The first Age of Autism column in early 2005, titled "Donald T. and Fritz V.," made this point, noting that the first Austrian case report and the first American case report "were born within four months of each other, Fritz V. in June of 1933 and Donald T. that September."

Because Kanner's kids became known as "autistic" and Asperger's as having "Asperger's disorder," the overwhelming commonalities have not been fully appreciated; Kanner's study of Donald and 10 other children was titled "Autistic Disturbances of Affective Contact," and Asperger called his study of Fritz and three other children "'Autistic Psychopathy' in Childhood."

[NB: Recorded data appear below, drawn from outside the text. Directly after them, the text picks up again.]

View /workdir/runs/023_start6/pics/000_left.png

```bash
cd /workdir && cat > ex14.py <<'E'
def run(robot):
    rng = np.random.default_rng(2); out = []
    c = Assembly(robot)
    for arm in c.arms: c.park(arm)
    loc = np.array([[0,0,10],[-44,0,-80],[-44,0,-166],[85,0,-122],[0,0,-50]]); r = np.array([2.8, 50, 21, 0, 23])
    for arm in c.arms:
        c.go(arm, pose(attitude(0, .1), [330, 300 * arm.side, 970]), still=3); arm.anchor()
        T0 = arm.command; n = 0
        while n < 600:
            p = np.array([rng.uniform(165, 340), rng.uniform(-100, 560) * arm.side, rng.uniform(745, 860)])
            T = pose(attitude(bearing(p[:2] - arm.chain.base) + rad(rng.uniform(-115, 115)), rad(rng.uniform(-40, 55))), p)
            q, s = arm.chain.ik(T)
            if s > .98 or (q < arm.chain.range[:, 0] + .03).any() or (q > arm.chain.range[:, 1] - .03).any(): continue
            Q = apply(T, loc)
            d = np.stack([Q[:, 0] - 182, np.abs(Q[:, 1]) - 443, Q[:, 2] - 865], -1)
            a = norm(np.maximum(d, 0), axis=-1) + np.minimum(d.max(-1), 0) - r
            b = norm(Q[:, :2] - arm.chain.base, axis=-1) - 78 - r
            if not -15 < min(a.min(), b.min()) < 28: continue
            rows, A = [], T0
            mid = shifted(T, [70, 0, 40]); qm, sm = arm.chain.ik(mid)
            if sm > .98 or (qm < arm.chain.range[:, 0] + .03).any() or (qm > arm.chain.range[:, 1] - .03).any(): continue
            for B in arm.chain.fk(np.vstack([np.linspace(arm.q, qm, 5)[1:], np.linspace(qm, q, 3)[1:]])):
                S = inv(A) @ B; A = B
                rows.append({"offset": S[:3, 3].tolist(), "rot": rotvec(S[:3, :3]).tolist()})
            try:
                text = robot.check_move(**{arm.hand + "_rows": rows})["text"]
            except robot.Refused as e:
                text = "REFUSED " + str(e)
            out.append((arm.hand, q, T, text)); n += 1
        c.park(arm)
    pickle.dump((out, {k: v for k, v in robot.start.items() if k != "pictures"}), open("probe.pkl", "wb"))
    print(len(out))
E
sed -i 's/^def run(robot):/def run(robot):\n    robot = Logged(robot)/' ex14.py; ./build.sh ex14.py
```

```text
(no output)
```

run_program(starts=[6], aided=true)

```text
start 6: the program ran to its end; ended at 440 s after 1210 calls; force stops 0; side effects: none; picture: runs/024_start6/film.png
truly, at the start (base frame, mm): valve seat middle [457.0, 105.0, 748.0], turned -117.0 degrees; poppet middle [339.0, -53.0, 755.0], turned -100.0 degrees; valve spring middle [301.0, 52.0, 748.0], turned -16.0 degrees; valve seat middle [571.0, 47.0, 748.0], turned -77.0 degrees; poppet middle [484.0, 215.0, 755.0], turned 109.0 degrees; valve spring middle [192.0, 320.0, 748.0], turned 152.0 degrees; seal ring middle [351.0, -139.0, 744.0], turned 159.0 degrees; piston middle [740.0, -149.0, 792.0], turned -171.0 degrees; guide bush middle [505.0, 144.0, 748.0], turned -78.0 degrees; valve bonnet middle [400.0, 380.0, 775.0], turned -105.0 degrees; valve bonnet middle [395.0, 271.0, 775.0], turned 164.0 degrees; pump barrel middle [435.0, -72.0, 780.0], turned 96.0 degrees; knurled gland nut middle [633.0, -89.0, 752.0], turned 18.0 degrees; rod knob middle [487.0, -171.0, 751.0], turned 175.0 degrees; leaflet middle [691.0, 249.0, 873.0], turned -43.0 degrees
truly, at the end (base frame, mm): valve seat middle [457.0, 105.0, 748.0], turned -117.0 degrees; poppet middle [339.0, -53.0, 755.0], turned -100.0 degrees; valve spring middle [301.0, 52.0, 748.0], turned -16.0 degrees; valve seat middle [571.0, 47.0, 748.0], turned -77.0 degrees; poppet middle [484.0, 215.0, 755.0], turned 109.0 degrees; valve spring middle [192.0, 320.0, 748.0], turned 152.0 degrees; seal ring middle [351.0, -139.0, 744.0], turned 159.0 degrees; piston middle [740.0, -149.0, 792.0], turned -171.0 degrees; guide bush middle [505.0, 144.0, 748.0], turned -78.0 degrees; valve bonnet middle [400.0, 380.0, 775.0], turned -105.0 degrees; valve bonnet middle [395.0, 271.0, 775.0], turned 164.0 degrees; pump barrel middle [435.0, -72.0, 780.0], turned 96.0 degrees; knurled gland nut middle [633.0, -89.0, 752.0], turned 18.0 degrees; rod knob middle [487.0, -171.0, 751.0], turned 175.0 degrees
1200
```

At different times in different places, they were seeing the same remarkable disorder. These kids were all "on the spectrum," as we say today, and that raises a question I put this way in that first column: "Was it coincidence the first few cases of these strikingly similar disorders were identified at the same time, by the same term, in children born the same decade, by doctors thousands of miles apart?

"Or, is it a clue to when and where autism started -- and why?

"The question reflects a huge, and hugely important, debate. If autistic children always existed in the same percentages but just were not formally classified until the 1940s, that would suggest better diagnosis, not a troubling increase in the number of autistic children.

"If, however, autism had a clear beginning in the fairly recent past ... then the issue is very different. That would suggest something new caused those first autism and Asperger's cases ... something caused them to increase, and something is still causing them today."

At that time, I had no clue about a possible connection. But now, after reporting and writing more than 100 Age of Autism columns over the past two years, I do.

The clue could be the simultaneous arrival of ethyl mercury -- but not, necessarily, in the vaccines that some parents blame for the huge rise in reported cases over the past two decades. What I've learned is that this especially dangerous form of organic mercury also was used starting around 1930 in fungicides. Morris Kharasch, the same American chemist who patented its use in vaccines -- where it is called thimerosal -- also pioneered its use as a seed disinfectant.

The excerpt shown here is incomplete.